There’s a lot our sons need to learn from their dads, and it won’t happen by osmosis. And they’ll be gone from Dads’ direct influence much sooner than expected. Too many dads might not have some of the skills and experiences to adequately provide all that is needed. When this is the situation, it’s a good opportunity for Dads and their sons to learn together! Or perhaps the Dads can learn something a little ahead of when they need to teach it to sons.
As I grow older and prayerfully observe what is taking place in our world, my conviction grows stronger that fathers need to sharpen their fathering skills. Our boys are staying boys far too long. Too many dads aren’t giving them the kind of modeling that produces both toughness and tenderness. In my opinion, parents have abdicated far too much training to school teachers and youth pastors and sports coaches. And while these people are welcome to help with this process, it is the dads who bear the primary responsibility. When this doesn’t happen, one unexpected consequence: sons think less of their fathers because their fathers aren’t the ones guiding them.
Dads: you can avoid a lot of resentment. Even when your son doesn’t like it, it’s hard for him to resent you for doing things that are in his best interest. And while he will probably not articulate this for many years, if at all, he will still feel it.
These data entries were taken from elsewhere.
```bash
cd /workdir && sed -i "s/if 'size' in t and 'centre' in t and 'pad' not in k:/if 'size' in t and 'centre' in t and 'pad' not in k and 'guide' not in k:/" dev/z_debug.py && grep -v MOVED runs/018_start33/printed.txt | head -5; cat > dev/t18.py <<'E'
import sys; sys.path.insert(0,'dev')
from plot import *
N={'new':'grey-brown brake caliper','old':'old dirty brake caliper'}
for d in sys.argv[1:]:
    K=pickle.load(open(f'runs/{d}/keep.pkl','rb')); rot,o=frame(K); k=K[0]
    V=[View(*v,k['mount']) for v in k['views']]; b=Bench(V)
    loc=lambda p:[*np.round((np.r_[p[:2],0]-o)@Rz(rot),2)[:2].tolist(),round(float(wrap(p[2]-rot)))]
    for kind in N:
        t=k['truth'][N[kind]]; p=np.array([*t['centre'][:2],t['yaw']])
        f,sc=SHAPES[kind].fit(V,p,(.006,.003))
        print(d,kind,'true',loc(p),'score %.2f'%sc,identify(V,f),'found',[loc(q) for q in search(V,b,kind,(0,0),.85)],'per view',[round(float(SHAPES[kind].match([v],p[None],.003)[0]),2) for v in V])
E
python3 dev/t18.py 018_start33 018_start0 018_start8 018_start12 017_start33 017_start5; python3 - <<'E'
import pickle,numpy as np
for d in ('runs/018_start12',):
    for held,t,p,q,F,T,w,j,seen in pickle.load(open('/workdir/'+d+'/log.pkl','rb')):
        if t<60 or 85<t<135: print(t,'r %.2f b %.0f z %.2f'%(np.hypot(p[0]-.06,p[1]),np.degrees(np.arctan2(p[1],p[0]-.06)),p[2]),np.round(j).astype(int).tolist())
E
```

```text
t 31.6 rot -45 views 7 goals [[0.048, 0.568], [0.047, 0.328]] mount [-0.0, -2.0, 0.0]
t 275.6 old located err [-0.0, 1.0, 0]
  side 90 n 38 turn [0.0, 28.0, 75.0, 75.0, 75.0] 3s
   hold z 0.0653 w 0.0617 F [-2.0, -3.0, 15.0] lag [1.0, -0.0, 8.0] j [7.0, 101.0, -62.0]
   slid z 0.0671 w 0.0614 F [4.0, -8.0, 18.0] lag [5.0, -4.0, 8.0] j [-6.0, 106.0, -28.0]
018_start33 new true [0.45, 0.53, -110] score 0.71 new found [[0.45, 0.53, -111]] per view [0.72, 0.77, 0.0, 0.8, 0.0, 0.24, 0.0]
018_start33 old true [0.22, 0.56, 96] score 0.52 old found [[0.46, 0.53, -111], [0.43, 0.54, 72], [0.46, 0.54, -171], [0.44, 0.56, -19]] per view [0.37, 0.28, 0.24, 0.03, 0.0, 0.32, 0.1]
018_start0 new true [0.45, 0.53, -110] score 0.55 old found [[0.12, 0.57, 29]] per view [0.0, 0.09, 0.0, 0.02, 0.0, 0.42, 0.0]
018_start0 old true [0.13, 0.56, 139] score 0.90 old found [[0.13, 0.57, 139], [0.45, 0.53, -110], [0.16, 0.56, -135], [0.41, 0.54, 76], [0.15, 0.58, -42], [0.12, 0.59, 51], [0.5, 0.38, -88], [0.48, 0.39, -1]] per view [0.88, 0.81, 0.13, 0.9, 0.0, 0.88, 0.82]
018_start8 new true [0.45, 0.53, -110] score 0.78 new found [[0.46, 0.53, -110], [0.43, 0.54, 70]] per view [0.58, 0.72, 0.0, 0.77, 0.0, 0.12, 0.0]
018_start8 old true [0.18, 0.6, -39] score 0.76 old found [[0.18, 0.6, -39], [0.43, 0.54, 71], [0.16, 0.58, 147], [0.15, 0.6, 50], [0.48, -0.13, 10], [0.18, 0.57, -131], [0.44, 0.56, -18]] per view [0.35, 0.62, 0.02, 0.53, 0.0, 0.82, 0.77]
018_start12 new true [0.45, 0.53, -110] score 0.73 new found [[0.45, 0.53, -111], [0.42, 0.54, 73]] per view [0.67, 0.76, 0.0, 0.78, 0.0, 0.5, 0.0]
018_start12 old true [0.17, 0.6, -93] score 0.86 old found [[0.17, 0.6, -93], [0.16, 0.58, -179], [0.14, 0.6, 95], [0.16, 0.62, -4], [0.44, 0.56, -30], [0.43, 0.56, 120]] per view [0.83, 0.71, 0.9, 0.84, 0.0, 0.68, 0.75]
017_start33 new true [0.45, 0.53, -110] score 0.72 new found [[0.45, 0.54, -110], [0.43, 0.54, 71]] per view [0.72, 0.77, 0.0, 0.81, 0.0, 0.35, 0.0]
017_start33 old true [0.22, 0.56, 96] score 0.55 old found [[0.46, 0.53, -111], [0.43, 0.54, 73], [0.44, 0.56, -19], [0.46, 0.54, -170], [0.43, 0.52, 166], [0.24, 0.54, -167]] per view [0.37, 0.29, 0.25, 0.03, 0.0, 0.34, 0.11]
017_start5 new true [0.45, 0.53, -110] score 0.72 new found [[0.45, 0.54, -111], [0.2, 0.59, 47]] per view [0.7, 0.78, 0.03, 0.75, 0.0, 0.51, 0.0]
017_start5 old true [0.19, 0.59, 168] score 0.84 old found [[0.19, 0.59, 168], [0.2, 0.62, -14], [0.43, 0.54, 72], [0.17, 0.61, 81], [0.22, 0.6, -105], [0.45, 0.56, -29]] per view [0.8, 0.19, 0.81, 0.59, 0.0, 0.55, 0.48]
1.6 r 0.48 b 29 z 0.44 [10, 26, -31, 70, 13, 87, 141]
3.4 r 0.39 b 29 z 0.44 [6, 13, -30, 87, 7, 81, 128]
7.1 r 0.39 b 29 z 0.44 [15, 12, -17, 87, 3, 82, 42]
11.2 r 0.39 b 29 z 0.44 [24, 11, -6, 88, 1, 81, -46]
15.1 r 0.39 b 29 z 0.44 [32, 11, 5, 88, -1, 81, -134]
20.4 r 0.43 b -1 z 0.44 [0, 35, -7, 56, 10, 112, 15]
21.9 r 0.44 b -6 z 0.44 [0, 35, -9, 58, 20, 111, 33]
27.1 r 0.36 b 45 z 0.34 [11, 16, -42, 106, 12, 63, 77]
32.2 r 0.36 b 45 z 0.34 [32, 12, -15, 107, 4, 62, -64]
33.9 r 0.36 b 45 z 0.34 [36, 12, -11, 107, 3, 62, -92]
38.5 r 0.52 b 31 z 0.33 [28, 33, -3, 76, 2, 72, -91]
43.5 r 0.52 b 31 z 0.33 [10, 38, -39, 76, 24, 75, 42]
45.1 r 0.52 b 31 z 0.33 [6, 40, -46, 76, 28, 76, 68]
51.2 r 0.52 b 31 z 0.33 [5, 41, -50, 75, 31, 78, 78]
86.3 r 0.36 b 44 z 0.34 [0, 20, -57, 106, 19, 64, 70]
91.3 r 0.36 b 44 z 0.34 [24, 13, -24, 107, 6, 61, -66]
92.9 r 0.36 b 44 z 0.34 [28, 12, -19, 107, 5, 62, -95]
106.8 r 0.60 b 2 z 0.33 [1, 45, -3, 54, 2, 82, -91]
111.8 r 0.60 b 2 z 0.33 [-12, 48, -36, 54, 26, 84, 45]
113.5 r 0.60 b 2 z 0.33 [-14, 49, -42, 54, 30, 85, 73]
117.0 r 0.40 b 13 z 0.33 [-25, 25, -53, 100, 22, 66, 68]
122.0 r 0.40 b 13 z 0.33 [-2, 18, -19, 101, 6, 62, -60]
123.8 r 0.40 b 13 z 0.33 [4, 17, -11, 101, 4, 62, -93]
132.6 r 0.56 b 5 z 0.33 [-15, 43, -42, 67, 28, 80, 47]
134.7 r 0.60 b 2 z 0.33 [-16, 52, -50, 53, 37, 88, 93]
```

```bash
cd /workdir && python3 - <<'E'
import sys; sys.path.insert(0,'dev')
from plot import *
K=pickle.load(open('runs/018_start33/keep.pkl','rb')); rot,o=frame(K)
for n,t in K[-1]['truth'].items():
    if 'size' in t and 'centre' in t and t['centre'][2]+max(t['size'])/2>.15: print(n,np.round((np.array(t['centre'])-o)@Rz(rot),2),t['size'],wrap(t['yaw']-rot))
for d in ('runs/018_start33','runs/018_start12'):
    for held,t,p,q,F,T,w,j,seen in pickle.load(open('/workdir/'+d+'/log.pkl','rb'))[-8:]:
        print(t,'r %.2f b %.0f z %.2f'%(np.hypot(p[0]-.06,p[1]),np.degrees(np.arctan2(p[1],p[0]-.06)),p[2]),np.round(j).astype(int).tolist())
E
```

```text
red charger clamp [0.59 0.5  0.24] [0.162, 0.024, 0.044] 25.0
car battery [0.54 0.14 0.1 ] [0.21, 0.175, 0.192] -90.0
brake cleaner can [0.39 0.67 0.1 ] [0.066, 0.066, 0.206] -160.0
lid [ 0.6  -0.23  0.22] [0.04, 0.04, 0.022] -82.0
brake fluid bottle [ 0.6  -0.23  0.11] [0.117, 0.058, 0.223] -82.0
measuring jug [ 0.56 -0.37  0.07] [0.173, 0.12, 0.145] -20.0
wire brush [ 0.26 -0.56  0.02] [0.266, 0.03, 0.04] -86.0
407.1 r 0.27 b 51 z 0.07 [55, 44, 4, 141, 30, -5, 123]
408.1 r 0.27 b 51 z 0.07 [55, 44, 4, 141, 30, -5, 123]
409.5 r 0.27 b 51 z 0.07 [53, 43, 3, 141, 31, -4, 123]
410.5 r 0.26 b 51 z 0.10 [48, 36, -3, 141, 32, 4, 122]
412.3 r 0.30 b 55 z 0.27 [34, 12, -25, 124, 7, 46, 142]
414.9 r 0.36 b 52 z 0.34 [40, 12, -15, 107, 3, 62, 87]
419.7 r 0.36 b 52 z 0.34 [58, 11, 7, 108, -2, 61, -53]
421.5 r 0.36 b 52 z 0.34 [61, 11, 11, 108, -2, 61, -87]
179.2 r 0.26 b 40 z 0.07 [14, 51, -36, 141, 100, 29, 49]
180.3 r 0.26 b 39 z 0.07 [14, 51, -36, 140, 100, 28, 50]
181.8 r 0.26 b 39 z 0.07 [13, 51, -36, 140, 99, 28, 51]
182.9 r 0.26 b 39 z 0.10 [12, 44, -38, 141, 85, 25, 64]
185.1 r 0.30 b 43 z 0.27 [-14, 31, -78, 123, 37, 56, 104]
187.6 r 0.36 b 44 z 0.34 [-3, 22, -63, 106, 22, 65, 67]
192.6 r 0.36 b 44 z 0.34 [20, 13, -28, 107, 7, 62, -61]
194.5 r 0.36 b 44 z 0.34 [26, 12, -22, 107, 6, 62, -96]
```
I’ve grouped these guiding principles into three categories: Mindsets, Relationships with Others, and Specific Skills and Experiences. Some things might take only a few minutes for a boy to master. For others, mastery requires practice over several years. Some may be “caught” from Dads’ modeling rather than specifically “taught.” All are important. Each boy will need a custom-tailored approach to learn what he needs to learn. And I believe that’s why God put you in place, Dad!
DAD: Teach your son to:
- Honor God, his Creator
- Tell the truth, and keep promises as commitments
- Be self-controlled
- Keep soul-stifling fears in check
- Learn to accept that delayed gratification is sweeter
- Distinguish between needs and wants
- Always do his best
- That steady progress over a long time yields man-sized results
- Dream big dreams
- Realize he can either lead or abdicate leadership, but he can’t outsource it
The guiding principles listed above involve lessons that can be categorized as mindsets. In the coming weeks, the column will continue to focus on guiding principles, and the specific focus will be Relationships with Others, and later on Specific Skills and Experiences.
If you are a dad, please seriously consider helping to guide your sons’ mindset. TEACH and MODEL!